Une lacune, selon lui, généralisée même dans certaines institutions publiques et privées. « Dans les exigences des lieux publics, tout centre commercial devrait avoir des latrines pour les visiteurs et pour ses occupants », a-t-il souligné.
Ce cadre au ministère en charge de la santé publique interpelle les propriétaires de ces marchés et galeries à respecter les normes d’hygiène et d’assainissement. « Faire louer des stands aux gens et les traiter dans de telles conditions signifie ne pas les valoriser », martèle-t-il.
Toutefois, Dr Ndavyengenge soutient le fait de faire payer les gens à chaque utilisation des latrines publiques. Des frais qui, pour lui, interviennent dans l’entretien de ces latrines. Cependant, il déplore l’état d’insalubrité de ces latrines. « Les latrines sont un épicentre des maladies liées au manque d’hygiène. S’ils ont décidé de collecter ces frais, qu’ils respectent les normes d’hygiène et d’assainissement », insiste-t-il.
Il n’y a aucune fin commerciale
Sans trop vouloir préciser le montant global des frais des latrines collectés mensuellement, le commissaire responsable du marché dit « Chez Sion » a justifié que l’argent collecté au niveau des latrines n’est destiné qu’à l’entretien de celles-ci. « Nous faisons des vidanges des latrines chaque mois. Il y a des travailleurs qu’on paie à la fin du mois. Il existe aussi d’autres dépenses », indique-t-il.

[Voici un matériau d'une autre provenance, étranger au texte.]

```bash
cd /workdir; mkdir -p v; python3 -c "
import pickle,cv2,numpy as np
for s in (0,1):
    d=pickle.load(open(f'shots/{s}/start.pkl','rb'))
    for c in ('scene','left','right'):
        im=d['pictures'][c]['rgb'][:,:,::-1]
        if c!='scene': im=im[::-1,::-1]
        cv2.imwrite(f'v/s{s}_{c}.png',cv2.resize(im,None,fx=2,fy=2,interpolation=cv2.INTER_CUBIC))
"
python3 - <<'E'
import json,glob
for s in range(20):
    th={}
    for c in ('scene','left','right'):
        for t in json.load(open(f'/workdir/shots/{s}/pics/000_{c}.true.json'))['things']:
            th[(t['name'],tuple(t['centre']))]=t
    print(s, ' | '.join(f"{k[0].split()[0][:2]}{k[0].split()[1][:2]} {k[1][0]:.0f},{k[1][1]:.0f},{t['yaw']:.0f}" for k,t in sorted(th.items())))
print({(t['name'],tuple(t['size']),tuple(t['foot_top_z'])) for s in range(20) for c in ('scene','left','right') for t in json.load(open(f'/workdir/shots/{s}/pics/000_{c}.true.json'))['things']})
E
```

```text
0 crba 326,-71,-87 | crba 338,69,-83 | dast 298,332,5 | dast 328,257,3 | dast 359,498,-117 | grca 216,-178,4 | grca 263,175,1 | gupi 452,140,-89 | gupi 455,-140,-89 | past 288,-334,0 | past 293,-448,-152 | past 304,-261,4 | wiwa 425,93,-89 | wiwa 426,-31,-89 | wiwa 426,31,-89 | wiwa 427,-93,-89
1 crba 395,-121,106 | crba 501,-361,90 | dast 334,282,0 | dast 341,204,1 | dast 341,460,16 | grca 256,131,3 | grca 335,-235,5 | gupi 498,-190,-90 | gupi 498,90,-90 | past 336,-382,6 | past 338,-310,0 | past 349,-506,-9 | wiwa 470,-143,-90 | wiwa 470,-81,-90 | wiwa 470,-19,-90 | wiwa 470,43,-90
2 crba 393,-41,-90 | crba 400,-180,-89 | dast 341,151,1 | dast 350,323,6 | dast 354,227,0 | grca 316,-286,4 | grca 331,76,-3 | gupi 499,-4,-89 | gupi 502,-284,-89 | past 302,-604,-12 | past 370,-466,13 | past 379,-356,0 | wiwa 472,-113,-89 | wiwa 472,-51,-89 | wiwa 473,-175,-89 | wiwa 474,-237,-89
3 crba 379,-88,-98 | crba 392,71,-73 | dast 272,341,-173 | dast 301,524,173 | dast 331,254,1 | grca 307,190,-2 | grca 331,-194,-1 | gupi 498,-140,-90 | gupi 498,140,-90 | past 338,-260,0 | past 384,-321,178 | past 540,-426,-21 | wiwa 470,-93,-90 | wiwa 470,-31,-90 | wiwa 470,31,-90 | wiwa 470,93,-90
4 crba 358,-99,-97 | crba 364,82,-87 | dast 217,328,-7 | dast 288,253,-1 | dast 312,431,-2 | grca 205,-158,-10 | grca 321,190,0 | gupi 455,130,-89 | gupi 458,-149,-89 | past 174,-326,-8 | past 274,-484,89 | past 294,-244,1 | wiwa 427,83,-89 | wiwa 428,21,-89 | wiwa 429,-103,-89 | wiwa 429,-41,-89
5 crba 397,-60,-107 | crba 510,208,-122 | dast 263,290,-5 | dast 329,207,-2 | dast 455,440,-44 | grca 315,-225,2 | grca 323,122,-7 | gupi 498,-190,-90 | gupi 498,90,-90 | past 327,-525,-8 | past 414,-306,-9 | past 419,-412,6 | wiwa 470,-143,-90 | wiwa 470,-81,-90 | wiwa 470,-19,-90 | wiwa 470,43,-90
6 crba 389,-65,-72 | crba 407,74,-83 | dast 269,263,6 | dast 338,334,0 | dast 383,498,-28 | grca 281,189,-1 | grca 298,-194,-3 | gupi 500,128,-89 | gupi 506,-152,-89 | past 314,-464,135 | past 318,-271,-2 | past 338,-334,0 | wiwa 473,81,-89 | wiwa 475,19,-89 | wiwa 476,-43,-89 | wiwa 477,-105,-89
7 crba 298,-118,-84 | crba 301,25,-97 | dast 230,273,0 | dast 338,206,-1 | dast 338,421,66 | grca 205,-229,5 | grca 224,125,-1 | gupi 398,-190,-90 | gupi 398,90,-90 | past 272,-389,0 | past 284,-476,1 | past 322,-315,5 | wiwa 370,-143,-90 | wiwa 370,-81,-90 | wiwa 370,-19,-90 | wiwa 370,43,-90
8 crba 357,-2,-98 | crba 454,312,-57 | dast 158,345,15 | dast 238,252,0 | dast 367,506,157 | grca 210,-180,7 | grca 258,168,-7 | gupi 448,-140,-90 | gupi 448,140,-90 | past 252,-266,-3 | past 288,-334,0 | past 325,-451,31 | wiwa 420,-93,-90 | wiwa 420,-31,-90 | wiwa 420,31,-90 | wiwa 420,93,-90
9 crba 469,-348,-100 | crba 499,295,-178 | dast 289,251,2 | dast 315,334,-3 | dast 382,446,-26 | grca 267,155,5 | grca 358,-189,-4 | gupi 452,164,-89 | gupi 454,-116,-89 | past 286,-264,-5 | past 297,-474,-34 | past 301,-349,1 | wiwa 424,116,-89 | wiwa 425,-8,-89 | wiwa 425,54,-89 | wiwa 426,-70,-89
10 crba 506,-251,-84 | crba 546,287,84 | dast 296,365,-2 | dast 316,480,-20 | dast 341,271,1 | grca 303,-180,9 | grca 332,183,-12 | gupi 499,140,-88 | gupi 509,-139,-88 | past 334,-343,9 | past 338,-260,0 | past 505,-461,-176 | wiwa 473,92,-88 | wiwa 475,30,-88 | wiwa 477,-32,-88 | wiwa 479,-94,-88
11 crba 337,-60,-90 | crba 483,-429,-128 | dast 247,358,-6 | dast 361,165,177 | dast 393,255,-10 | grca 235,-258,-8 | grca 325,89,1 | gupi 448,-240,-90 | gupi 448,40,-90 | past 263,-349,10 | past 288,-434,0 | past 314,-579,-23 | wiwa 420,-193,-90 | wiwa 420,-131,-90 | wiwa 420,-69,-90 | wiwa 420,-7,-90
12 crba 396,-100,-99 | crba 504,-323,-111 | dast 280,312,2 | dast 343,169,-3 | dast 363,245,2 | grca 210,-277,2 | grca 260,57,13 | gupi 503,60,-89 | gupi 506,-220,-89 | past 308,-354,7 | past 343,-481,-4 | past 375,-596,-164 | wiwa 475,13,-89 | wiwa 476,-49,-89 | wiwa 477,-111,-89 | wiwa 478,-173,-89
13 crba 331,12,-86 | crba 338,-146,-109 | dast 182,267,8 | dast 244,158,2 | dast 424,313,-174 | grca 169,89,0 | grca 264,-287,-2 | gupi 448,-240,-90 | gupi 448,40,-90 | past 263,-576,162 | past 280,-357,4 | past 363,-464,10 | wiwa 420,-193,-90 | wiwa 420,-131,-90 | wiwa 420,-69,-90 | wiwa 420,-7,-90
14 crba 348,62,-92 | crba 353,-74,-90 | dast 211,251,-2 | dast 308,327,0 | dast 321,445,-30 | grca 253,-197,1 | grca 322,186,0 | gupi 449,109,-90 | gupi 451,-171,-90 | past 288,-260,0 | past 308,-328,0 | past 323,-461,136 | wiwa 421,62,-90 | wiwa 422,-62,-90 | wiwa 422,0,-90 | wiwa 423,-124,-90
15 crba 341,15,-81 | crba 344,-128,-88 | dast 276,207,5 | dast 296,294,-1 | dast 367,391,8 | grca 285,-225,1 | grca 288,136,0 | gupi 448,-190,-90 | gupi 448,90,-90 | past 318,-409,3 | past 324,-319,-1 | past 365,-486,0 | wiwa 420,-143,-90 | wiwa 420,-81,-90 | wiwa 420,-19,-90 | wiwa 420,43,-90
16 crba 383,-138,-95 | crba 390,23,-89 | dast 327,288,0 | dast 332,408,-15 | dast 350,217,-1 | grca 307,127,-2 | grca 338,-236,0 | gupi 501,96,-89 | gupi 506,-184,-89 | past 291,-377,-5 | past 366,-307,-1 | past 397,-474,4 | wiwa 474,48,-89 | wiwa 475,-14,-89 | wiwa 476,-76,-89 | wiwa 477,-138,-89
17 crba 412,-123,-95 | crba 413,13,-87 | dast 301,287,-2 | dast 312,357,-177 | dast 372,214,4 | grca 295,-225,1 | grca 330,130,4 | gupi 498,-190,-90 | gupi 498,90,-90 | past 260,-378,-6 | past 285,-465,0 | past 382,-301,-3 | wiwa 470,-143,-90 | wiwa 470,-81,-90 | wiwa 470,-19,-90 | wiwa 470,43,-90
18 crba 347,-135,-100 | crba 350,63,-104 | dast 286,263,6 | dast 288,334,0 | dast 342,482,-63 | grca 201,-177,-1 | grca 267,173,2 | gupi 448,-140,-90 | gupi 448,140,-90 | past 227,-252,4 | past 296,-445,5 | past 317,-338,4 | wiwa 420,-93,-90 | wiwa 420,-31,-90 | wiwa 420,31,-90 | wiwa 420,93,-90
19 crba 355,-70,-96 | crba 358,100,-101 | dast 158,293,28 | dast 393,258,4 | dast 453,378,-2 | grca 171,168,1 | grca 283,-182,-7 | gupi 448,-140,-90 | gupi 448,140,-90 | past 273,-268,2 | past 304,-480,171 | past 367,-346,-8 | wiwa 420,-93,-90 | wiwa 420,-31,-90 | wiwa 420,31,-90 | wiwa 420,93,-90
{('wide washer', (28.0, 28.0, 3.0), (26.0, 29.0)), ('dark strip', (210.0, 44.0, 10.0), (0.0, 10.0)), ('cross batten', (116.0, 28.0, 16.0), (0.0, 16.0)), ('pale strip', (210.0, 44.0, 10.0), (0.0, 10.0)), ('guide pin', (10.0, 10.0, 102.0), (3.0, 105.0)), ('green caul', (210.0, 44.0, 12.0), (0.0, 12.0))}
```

Le commissaire responsable du marché dit « Chez Sion » est très catégorique sur la demande des vendeurs d’inclure les frais des latrines dans les frais de location des stands. « C’est impossible. La gestion serait difficile », a-t-il révélé.
Il ajoute que pour faciliter les locataires sollicitant des latrines plus que les autres, en particulier les femmes enceintes et les personnes souffrant du diabète, un système d’abonnement mensuel de 10 mille FBu a été instauré. « Nous avons un effectif des commerçants qui s’élève à environ 5 000 personnes. Si nous installons des latrines gratuites, nous serons en train de nous attirer même des passants qui se feront passer pour des commerçants », a-t-il fait remarquer.